Data Summit Presentation:
History: CMAQ is a product of the US EPA’s Office of Research and Development and is updated on a regular basis to reflect the current state-of-the-science in atmospheric chemistry and meteorological processes.
Agencies:
List of Publications, Papers, Presentations: Papers and reports on the development and application of CMAQ by various groups in the modeling community can be found at the following URL: http://www.cmascenter.org/resources/bibliography.cfm?temp_id=99999
Datasets Served: The CMAQ modeling system contains both input and output datasets which include: meteorological and emissions inputs, and concentration and deposition outputs. US EPA has performed CMAQ simulations for the full year of 2002 for two modeling domains which together cover the Eastern and Western US along with adjacent portions of Canada and Mexico. This dataset includes the types of parameters listed below at a horizontal resolution of approximately 12 x 12 km and 14 layers in the vertical up to 100mb.
Parameters: Meteorological input files for CMAQ contain hourly, gridded data for more than 50 meteorological parameters.

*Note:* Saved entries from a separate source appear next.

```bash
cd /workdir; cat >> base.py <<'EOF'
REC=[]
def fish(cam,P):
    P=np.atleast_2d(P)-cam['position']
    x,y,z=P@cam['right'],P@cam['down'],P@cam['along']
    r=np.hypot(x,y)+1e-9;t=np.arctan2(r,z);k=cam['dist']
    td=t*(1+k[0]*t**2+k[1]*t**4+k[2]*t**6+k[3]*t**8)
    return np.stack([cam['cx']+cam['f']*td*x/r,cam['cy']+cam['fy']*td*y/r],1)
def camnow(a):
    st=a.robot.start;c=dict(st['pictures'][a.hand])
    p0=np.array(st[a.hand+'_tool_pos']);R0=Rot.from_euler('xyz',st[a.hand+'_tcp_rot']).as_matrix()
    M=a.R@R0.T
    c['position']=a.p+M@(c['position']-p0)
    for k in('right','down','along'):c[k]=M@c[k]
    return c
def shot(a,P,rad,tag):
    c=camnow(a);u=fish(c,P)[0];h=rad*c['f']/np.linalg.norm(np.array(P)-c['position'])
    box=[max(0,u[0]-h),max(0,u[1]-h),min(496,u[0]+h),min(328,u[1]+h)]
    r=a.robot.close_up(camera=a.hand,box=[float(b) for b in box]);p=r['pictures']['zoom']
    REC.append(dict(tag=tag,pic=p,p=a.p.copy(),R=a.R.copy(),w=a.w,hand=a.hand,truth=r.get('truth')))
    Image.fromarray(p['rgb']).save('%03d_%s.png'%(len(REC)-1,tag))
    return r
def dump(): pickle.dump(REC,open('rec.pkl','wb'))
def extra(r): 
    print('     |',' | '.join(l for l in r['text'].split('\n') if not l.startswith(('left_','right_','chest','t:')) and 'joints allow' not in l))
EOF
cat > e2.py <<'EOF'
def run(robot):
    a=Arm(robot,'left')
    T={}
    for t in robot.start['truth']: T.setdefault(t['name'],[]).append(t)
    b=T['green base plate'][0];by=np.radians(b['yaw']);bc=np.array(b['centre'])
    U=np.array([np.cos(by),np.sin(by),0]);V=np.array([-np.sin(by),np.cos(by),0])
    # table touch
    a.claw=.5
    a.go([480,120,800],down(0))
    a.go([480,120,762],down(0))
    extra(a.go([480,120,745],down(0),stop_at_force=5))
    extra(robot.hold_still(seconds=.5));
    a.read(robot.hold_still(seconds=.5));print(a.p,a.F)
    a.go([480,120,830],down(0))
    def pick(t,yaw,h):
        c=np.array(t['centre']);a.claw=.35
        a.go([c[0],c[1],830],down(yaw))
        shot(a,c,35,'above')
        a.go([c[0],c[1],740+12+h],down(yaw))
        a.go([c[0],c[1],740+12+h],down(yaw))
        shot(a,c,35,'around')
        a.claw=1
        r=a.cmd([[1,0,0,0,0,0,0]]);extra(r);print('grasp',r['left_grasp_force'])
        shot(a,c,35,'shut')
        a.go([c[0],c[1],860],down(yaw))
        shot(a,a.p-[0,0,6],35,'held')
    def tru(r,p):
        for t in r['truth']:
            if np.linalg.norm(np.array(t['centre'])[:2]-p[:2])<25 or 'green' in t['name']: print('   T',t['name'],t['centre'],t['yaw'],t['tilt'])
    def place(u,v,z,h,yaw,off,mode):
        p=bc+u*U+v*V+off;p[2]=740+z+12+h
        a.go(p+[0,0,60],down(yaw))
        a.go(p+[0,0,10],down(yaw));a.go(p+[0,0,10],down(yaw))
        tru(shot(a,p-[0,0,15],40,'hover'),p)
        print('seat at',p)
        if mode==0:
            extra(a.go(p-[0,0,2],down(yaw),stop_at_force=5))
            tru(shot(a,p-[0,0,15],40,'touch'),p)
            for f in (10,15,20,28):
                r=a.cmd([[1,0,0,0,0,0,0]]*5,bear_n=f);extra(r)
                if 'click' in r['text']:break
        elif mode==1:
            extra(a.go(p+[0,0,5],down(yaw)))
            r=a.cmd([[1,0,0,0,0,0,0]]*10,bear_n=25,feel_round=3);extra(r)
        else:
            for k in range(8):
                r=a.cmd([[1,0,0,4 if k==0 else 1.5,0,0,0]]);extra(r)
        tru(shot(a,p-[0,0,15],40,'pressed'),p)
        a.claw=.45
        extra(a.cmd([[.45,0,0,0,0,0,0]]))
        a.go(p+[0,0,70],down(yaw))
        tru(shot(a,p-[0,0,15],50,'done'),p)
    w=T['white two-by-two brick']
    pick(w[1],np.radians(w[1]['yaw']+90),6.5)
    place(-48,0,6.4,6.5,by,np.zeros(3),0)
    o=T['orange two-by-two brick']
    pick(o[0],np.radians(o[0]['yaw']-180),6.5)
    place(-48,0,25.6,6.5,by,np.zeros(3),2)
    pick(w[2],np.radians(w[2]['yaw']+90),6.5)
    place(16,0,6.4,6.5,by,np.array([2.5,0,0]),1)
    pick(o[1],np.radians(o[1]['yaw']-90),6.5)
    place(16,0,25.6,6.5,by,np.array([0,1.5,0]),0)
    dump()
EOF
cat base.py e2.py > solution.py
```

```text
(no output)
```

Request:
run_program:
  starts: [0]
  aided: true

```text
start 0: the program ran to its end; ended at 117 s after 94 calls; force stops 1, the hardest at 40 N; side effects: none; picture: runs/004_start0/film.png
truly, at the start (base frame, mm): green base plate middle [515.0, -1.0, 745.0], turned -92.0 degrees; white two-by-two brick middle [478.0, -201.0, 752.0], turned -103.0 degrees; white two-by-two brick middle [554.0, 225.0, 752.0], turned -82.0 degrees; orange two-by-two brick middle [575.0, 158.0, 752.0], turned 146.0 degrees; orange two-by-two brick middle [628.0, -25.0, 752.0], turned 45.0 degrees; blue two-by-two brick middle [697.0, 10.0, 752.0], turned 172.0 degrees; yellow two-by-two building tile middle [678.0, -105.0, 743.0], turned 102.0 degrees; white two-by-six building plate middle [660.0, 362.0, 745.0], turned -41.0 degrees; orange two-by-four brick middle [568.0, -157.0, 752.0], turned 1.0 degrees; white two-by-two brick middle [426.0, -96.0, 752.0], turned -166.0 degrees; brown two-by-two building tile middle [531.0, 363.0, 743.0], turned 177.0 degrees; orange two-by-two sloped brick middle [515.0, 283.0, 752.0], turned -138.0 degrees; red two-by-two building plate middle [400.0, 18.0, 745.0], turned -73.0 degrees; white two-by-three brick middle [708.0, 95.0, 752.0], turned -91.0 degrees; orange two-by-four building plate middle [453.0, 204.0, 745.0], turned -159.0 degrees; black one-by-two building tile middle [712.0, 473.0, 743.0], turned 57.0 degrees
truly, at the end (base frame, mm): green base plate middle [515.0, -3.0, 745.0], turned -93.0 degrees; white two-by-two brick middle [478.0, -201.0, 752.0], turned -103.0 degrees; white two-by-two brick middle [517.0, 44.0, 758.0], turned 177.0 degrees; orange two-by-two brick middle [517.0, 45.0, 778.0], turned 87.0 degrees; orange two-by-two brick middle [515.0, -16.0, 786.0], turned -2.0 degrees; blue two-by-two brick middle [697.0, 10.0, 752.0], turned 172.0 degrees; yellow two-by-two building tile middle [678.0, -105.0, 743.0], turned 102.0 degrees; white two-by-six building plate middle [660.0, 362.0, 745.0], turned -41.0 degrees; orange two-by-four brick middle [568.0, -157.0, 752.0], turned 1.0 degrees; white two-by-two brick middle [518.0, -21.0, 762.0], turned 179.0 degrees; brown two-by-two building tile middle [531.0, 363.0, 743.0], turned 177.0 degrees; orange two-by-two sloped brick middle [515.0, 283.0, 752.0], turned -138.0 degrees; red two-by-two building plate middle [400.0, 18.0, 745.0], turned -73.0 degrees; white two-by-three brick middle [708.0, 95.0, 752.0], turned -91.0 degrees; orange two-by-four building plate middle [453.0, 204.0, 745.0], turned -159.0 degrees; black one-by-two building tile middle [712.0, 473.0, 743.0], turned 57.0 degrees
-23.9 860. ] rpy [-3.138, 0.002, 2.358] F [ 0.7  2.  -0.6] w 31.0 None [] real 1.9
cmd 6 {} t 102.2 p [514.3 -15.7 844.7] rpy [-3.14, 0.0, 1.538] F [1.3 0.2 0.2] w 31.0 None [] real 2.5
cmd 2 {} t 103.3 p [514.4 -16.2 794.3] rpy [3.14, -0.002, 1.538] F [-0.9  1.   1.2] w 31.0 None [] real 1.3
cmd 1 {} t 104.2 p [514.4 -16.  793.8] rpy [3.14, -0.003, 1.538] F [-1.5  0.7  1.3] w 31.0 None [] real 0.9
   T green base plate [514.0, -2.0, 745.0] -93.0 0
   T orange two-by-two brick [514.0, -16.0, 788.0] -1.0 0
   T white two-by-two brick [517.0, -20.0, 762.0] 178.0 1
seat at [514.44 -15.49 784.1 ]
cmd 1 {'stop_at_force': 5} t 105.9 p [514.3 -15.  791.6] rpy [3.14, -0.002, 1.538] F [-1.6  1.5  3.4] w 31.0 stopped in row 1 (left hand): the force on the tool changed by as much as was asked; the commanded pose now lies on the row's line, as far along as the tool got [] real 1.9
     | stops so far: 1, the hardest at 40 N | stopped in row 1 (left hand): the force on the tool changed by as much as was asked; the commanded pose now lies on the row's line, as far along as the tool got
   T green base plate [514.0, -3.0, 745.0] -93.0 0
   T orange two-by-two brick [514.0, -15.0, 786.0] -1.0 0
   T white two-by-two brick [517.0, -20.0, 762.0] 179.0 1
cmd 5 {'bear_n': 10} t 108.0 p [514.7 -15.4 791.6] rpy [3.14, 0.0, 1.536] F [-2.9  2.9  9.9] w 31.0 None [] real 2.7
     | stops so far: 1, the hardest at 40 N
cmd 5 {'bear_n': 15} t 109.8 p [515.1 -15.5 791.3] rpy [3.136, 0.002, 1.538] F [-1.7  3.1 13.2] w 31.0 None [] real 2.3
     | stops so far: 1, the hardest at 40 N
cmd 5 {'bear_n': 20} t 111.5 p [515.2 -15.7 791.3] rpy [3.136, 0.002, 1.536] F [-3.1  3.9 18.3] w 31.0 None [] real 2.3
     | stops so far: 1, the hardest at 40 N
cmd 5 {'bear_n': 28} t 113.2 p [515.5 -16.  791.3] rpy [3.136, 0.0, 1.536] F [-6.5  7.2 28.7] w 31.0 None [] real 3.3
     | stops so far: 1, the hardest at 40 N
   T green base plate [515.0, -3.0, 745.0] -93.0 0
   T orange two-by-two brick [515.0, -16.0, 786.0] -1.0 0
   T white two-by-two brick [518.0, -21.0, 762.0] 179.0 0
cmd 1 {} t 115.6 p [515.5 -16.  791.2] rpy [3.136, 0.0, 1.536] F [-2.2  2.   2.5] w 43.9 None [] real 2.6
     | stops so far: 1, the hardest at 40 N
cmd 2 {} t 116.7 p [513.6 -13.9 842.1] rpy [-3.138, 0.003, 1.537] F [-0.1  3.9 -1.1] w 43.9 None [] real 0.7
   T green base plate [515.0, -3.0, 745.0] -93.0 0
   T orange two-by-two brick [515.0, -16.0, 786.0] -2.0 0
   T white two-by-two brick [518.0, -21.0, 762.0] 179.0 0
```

Emissions input files for criteria pollutant (e.g., ozone and PM) modeling contain hourly, gridded data for 30 gas and particle pollutant species. The CMAQ output files contain hourly, gridded concentrations for 30 gas and particle species and wet and dry deposition for 18 species. The emissions and meteorological input and CMAQ concentration output files contain data for all vertical layers specified for the particular model simulation.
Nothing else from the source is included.